CAIRO (AP) -- An Egyptian court convicted three Al-Jazeera journalists and sentenced them to seven years in prison each on terrorism-related charges in a verdict Monday that stunned their families and raised international outrage, with a chorus of voices denouncing the ruling as a blow to freedom of expression.

The verdicts against Australian Peter Greste, Canadian-Egyptian Mohamed Fahmy and Egyptian Baher Mohammed came after a 5-month trial that Amnesty International described as a "sham." The group called Monday's rulings "a dark day for media freedom in Egypt."

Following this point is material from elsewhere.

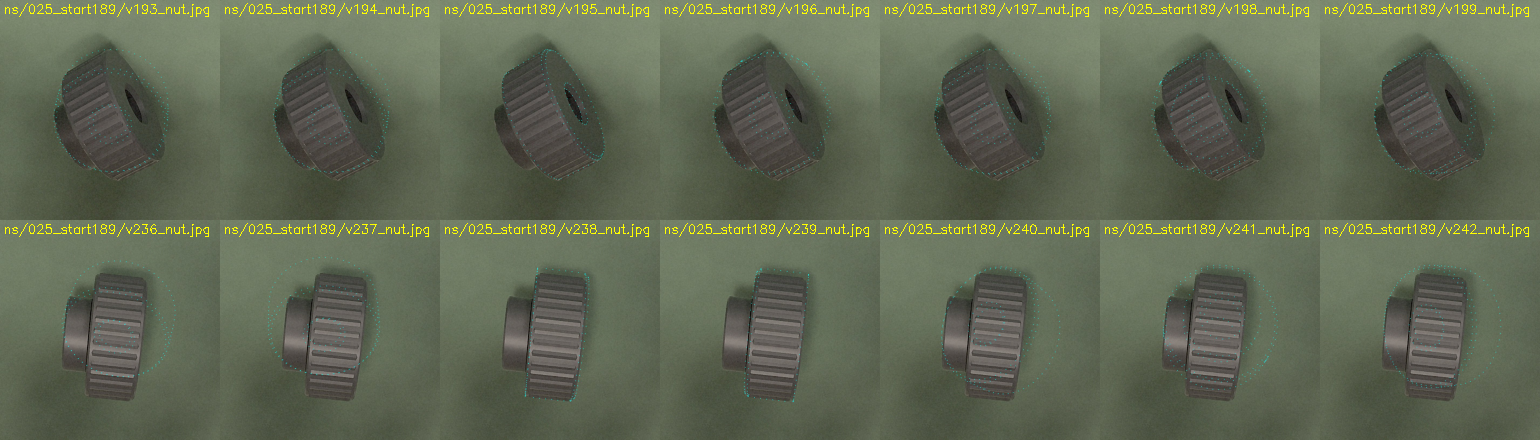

The three, who have been detained since December, contend they are being prosecuted simply for doing their jobs as journalists, covering Islamist protests against the ouster last year of President Mohammed Morsi. The trial has been widely seen as political, part of a fight between the government and the Qatar-based Al-Jazeera network, which authorities accuse of bias toward the Muslim Brotherhood and Morsi. The network denies any bias.

Egypt Court Sentences Al Jazeera Journalists To 7-10 Years

In an unprecedented trial of journalists on terrorism charges, prosecutors charged them with supporting the Muslim Brotherhood, which has been declared a terrorist group, and with fabricating footage to damage Egypt's security. But observers of the trial said the prosecution presented no evidence to support the charges. Three other foreign journalists - two Britons who worked for Al-Jazeera and a Dutch freelance reporter who had no connection to Al-Jazeera but once met Fahmy for tea in his makeshift office at a luxury hotel in Cairo - were sentenced to 10 years in absentia.

U.S. Secretary of State John Kerry denounced the verdict as "chilling" and it flies in the face of the essential ingredients of a civil society and free press. He said that he is voicing his concern to Egypt's foreign minister.

A day earlier, Kerry met with Egypt's newly elected President Abdel-Fattah el-Sissi, the former army chief who ousted Morsi. Kerry said he discussed the Al-Jazeera case with him and expressed optimism, saying el-Sissi gave "a very strong sense of his commitment" to review the judicial process as well as laws that have been sharply criticized by rights groups.

International pressure mounted on el-Sissi to intervene and pardon the three. He has the power to do so, but only after appeals are finished, a process that could take months.

The convictions and sentences stunned the defendants and their families and supporters in the Cairo courtroom.

"They will pay for this, I promise," Fahmy, who was Al-Jazeera English's acting Cairo bureau chief, shouted angrily. Guards pulled him from the defendants' cage, dragging him by the arms - despite a shoulder injury that worsened into a permanent disability during his months in detention.

Greste, an award-winning correspondent, silently raised a clinched fist in the air.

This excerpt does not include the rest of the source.